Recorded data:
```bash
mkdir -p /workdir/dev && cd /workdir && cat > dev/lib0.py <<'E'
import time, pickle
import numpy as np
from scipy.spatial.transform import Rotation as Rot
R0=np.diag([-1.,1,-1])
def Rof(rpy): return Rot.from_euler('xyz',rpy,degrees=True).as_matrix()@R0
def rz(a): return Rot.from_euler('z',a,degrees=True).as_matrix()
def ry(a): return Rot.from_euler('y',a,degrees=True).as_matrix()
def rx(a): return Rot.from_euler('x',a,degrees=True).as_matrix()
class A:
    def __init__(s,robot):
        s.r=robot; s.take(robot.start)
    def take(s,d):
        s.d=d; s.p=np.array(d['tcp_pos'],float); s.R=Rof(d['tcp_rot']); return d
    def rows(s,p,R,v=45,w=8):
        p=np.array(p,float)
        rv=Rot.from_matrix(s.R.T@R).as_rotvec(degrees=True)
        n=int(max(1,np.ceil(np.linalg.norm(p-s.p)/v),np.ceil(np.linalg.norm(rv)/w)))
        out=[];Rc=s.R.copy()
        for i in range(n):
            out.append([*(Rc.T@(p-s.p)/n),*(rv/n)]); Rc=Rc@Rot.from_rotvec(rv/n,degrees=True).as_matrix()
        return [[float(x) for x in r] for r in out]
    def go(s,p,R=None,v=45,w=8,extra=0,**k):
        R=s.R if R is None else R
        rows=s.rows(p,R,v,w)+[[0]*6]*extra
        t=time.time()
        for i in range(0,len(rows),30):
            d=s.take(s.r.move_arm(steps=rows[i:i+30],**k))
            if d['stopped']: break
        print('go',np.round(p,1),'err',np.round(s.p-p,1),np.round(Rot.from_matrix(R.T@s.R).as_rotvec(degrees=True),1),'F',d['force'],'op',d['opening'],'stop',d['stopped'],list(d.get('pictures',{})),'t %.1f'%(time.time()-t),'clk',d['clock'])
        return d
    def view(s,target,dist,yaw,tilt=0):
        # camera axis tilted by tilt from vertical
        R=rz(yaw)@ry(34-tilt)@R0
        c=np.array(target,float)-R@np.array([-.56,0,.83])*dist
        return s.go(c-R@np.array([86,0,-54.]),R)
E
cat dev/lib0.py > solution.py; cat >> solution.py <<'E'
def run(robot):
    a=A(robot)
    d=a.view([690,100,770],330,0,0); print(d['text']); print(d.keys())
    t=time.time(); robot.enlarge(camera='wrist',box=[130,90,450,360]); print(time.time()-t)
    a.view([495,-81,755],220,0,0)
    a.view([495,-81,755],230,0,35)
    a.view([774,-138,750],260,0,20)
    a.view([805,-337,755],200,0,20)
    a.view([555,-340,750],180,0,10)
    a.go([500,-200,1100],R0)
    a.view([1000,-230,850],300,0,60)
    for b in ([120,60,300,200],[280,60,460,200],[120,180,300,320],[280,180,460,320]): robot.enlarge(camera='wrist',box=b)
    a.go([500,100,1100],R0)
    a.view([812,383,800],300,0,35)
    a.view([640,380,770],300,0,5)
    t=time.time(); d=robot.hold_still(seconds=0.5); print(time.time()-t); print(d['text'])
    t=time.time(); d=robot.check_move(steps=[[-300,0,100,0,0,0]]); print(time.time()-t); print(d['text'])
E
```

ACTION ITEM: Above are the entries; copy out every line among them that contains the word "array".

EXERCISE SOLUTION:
        s.d=d; s.p=np.array(d['tcp_pos'],float); s.R=Rof(d['tcp_rot']); return d
        p=np.array(p,float)
        c=np.array(target,float)-R@np.array([-.56,0,.83])*dist
        return s.go(c-R@np.array([86,0,-54.]),R)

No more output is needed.